My experience with this Section of the Act is informed by my advocacy
on behalf of families, who have sons or daughters with developmental
disabilities, wishing to immigrate to Canada to join existing family
members currently living in Canada.
In this article I will argue that the Act and its application are governed
by a "medical" and devaluing view of people with disabilities that
categorically denies entry to potential immigrants with disabilities.
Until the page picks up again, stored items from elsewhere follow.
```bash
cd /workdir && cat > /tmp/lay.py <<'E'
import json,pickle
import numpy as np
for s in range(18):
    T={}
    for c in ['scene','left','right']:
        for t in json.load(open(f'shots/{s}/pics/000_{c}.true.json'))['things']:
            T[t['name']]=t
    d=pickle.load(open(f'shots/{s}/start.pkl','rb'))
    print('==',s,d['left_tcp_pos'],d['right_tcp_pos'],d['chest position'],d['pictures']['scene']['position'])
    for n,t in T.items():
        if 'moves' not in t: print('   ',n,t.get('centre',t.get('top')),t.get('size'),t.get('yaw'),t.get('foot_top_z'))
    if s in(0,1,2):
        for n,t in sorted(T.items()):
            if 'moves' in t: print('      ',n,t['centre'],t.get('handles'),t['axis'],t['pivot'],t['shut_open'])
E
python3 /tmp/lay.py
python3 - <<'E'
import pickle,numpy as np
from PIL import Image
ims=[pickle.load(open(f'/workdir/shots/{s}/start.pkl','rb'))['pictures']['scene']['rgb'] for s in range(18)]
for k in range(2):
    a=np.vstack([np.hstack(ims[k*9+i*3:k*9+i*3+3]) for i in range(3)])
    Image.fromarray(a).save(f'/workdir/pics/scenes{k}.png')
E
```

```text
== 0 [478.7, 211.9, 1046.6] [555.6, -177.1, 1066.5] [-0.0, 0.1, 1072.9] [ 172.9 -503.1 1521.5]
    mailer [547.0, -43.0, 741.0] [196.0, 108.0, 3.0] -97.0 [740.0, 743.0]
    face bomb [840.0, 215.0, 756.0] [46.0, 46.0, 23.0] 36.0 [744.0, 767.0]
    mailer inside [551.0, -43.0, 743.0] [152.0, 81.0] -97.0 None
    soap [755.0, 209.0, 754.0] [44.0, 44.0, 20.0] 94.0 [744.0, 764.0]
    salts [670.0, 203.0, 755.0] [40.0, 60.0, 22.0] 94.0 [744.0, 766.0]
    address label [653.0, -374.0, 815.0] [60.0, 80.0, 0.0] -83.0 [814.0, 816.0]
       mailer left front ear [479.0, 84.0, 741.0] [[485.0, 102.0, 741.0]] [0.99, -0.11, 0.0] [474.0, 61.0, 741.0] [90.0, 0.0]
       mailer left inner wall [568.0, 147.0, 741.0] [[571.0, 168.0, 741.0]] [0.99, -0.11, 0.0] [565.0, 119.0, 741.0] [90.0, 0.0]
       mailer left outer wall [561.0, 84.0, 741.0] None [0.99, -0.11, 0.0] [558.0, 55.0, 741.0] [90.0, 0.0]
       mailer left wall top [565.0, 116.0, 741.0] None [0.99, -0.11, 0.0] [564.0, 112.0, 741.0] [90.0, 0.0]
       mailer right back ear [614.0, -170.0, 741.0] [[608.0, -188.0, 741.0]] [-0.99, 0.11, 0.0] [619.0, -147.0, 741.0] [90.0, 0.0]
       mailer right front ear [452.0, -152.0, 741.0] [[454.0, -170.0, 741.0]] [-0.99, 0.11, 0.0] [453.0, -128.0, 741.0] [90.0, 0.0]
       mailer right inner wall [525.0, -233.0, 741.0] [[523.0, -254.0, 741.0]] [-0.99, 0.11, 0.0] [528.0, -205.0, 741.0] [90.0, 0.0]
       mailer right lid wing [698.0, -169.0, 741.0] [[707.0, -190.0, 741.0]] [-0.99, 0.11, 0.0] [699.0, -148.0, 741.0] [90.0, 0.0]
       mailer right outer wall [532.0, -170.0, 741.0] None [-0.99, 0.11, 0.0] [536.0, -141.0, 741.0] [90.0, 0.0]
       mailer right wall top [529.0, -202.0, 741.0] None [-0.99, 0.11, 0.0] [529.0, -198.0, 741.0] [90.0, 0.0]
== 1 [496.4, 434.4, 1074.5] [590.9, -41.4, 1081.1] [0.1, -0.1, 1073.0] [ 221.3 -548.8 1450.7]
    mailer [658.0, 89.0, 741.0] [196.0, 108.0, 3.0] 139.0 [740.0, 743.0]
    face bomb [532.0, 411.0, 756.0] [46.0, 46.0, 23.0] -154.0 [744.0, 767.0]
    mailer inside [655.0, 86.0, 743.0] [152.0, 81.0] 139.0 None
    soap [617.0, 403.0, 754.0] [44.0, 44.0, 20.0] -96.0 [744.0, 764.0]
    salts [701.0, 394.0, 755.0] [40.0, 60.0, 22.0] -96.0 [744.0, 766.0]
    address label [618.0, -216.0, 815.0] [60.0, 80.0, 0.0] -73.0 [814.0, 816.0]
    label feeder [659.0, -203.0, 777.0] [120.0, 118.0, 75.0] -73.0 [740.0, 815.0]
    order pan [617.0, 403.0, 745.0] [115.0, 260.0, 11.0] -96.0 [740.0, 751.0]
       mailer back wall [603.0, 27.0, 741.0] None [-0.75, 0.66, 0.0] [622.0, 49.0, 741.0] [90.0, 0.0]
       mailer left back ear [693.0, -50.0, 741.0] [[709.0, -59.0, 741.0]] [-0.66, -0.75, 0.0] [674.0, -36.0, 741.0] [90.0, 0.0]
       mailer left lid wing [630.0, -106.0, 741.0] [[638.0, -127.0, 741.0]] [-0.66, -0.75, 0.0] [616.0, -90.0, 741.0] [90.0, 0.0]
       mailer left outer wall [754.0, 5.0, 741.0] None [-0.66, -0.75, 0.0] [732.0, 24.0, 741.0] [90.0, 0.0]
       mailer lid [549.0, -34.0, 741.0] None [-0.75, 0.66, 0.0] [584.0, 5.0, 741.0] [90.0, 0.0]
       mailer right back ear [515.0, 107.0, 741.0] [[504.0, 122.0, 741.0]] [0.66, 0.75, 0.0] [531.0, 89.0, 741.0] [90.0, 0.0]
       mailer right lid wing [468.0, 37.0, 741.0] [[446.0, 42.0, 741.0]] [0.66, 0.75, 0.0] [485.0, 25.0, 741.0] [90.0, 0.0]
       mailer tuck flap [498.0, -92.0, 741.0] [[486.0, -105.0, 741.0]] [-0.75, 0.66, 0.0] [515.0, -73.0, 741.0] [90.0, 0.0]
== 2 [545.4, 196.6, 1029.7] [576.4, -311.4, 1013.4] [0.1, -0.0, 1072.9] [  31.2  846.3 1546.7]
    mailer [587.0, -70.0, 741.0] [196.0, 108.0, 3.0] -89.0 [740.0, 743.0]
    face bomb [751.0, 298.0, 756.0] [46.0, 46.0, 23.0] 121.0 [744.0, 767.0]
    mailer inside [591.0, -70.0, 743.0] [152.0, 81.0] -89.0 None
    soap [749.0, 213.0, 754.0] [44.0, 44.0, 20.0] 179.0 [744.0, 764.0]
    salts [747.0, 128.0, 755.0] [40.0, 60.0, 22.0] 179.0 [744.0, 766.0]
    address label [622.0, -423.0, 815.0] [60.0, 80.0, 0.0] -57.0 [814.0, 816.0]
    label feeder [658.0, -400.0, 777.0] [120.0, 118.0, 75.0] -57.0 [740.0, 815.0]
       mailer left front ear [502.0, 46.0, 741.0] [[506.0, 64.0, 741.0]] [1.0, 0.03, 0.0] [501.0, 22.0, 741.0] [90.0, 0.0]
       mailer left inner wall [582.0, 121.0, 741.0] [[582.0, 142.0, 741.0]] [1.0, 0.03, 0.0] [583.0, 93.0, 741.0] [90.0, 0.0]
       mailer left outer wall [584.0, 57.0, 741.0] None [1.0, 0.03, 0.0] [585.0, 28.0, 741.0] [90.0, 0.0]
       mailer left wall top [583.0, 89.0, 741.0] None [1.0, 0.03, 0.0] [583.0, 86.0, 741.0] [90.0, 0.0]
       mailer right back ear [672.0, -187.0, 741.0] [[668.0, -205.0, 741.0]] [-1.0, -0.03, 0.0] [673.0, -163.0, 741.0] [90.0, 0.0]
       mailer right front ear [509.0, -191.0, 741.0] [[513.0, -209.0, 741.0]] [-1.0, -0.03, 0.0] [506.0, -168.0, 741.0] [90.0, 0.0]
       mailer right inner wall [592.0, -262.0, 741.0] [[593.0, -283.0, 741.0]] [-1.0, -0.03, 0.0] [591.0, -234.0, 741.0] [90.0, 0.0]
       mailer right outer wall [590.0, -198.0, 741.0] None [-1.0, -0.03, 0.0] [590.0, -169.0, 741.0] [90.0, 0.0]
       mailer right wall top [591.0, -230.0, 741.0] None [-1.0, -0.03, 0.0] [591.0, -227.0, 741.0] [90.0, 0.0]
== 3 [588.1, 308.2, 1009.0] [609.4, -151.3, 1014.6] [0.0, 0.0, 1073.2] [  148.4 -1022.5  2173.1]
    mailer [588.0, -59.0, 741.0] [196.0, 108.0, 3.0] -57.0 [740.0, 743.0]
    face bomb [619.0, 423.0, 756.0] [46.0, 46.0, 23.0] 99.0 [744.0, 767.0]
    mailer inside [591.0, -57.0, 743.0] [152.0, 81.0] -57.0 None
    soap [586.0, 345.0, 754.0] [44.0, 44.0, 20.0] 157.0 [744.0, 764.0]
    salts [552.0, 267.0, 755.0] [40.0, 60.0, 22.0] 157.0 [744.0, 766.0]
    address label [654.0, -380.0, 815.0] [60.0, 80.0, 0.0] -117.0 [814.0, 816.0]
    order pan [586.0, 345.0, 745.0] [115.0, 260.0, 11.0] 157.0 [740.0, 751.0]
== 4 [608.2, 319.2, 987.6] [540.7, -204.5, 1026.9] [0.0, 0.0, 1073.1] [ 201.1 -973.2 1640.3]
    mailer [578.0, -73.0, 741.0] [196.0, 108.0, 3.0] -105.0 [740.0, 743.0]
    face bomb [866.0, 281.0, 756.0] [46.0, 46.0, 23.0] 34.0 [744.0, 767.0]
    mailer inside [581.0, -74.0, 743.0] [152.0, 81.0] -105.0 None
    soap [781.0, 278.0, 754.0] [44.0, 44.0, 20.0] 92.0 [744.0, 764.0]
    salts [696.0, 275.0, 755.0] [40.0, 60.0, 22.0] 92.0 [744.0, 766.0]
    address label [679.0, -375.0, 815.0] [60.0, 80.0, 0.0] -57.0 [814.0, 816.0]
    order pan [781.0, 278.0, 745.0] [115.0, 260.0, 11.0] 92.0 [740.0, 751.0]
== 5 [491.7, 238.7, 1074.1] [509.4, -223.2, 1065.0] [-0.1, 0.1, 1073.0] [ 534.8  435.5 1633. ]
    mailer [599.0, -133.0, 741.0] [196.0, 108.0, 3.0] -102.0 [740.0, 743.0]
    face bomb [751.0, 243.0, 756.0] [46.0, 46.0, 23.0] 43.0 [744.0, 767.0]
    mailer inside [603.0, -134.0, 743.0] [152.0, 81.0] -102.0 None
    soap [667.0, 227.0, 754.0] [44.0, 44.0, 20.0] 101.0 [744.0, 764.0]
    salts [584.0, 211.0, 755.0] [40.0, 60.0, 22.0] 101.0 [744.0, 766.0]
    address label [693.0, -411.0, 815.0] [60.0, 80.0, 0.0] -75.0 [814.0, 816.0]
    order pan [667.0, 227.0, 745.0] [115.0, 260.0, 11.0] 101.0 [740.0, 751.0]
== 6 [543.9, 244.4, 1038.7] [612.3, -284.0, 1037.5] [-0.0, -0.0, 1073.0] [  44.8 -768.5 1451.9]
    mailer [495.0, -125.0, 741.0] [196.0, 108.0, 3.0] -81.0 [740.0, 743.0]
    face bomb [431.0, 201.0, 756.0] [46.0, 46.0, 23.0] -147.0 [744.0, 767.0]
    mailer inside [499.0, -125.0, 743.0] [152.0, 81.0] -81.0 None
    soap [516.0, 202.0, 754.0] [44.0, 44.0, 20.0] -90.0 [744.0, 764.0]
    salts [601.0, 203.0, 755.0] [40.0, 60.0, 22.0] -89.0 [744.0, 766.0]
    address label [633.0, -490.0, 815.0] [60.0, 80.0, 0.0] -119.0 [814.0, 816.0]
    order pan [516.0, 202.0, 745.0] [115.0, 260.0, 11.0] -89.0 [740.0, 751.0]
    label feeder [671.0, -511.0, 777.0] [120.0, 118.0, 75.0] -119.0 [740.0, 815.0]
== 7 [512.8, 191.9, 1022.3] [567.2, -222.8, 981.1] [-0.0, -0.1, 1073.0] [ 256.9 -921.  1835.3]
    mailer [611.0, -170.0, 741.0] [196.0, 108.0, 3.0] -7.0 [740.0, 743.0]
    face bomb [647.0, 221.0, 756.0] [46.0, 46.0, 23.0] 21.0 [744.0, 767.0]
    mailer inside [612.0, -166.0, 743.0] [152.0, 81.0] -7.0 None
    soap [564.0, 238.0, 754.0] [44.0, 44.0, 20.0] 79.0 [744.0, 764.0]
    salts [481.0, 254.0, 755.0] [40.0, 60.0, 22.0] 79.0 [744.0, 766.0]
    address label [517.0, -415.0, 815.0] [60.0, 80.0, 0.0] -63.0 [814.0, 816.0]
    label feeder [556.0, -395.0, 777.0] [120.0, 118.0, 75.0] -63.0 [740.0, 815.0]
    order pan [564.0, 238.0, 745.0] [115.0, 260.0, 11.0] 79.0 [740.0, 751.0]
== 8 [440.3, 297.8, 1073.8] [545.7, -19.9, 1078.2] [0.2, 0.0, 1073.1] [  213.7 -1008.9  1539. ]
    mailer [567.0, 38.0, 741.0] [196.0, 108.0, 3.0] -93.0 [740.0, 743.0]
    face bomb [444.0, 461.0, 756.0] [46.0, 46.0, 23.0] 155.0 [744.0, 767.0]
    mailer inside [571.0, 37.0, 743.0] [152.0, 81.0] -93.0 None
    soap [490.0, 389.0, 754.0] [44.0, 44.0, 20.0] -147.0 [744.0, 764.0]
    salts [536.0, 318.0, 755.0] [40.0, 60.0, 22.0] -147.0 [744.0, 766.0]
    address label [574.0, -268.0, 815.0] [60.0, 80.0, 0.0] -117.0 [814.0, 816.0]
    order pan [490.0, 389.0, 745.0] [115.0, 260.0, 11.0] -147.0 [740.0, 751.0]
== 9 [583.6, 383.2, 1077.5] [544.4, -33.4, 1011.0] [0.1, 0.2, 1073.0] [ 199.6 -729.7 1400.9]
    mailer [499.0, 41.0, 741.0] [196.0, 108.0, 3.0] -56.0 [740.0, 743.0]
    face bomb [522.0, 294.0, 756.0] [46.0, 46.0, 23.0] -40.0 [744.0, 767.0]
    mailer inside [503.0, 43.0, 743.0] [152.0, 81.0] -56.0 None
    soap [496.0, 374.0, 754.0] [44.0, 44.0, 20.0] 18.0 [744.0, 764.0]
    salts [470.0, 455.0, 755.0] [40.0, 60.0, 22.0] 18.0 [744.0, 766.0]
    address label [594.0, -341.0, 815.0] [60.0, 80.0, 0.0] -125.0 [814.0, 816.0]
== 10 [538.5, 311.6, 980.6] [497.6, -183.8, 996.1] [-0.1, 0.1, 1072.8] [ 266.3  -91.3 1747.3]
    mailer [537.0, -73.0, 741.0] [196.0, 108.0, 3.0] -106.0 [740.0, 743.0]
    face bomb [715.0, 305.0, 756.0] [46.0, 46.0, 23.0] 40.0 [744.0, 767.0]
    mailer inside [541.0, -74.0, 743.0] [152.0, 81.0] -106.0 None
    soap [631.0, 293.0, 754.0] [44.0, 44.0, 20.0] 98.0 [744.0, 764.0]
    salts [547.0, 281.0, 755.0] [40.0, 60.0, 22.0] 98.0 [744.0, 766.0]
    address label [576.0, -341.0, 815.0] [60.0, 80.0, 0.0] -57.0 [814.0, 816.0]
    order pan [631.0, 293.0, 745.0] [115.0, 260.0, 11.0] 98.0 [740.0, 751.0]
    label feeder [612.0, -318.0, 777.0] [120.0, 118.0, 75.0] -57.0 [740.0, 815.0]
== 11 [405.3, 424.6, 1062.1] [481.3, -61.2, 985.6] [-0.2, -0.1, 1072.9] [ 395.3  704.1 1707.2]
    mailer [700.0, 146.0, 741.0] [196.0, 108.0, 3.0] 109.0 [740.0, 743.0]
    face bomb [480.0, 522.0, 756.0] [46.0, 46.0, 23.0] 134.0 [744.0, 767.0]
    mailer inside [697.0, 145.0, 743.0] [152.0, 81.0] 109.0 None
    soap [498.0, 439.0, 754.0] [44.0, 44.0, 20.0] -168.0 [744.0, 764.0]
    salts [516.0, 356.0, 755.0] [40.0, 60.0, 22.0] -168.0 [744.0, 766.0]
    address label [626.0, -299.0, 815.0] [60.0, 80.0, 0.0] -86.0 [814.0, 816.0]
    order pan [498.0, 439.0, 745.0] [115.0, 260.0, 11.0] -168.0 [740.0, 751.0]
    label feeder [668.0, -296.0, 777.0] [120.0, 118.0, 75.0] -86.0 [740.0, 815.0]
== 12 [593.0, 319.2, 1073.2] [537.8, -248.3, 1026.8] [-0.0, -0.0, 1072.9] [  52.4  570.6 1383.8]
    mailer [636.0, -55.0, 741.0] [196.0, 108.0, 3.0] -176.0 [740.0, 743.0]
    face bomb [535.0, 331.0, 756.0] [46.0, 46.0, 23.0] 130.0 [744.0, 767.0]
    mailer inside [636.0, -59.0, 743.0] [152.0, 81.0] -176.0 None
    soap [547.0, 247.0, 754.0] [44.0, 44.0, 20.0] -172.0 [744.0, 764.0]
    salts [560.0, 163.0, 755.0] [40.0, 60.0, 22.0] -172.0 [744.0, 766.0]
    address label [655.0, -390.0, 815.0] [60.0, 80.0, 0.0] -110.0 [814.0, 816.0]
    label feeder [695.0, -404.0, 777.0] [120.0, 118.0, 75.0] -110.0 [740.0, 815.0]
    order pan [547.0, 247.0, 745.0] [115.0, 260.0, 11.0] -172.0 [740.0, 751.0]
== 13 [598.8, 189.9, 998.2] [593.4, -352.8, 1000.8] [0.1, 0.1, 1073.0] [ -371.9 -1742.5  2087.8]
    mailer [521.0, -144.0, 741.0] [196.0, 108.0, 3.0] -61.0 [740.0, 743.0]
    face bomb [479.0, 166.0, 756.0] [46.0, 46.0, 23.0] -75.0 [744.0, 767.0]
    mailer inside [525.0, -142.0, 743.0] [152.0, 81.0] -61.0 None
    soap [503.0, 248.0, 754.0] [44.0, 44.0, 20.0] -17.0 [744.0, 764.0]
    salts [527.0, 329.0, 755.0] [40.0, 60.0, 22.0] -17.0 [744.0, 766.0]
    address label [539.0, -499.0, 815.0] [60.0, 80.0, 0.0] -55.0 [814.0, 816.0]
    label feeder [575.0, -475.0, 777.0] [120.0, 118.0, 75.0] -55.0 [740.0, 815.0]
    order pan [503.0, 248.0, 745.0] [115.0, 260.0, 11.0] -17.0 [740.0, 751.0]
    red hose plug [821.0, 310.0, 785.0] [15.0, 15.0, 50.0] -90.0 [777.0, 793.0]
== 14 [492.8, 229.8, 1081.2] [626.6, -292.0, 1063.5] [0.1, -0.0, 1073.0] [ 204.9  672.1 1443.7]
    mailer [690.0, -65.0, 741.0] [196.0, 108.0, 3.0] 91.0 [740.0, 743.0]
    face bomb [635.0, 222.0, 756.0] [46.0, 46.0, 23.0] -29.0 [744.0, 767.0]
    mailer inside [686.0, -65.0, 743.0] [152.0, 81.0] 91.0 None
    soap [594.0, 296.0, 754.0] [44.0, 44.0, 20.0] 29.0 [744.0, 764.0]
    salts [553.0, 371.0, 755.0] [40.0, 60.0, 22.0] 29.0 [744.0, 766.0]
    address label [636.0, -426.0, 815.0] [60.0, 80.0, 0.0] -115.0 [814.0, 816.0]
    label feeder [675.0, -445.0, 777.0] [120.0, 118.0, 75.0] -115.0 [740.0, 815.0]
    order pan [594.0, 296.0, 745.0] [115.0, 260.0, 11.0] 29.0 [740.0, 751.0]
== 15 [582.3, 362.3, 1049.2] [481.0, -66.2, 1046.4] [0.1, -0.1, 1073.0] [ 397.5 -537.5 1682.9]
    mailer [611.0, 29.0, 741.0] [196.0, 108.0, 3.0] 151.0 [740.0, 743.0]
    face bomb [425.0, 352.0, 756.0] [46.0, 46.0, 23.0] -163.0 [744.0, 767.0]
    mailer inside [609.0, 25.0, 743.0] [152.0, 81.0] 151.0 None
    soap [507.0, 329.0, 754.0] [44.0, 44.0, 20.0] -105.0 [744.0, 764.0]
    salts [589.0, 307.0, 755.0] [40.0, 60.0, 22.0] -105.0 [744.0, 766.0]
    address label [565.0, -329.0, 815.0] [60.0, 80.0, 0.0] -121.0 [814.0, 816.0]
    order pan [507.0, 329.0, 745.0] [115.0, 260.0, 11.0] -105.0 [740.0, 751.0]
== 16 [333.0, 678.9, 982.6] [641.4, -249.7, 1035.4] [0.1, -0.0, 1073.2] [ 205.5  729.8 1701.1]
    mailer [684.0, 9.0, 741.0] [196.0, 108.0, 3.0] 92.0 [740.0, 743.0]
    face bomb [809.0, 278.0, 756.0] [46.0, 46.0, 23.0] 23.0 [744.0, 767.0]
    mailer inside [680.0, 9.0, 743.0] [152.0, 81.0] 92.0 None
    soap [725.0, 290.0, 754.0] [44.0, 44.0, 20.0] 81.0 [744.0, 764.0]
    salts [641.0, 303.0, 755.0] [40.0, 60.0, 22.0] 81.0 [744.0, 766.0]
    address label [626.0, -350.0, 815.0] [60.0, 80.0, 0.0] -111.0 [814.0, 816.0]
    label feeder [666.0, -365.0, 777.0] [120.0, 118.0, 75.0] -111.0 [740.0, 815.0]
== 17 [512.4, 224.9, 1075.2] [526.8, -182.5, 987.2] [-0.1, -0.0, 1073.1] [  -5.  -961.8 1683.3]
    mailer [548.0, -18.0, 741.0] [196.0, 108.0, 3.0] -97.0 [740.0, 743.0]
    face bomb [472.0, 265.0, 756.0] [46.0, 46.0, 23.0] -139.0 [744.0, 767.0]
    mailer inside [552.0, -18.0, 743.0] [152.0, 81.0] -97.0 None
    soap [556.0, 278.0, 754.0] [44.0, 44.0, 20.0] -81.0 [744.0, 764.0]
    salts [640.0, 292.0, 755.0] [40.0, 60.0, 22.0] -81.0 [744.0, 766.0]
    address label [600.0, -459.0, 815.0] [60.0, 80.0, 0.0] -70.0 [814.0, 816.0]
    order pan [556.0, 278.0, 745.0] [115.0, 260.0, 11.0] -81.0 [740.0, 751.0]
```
I will
suggest that this view of people with disabilities is archaic and marginalizing
and should be replaced by an ethic of community inclusion that values people
with disabilities.
A search of the Immigration Act on the Canadian legislation website
under the term "disability" points to the third section of
the Act, entitled Exclusion and Removal, Inadmissible Classes, Section
19: Inadmissible Persons.
It reads in part:
19. (1) No person shall be granted admission who is a member of any of the
following classes:
(a) persons, who are suffering from any disease, disorder, disability or other
health impairment as a result of the nature, severity or probable duration
of which, in the opinion of a medical officer concurred in by at least one
other medical officer,
(ii) their admission would cause or might reasonably be expected to cause excessive
demands on health or social services;
This section of the Immigration Act is designed to inhibit and prohibit persons
with disabilities from immigrating to Canada on the assumption that a person
with a disability will create an economic burden on Canada's health or social
services.
How the Act is Applied
While
the Act suggests that exclusion of persons with disabilities is to
be applied with discretion (in the opinion of a medical officer)
and on an individual-by-individual
basis, the experience of many families is one of categorical and systemic
exclusion. Many medical officers, abroad and in Canada, automatically
deny access to any
person with a developmental disability regardless of their individual circumstances.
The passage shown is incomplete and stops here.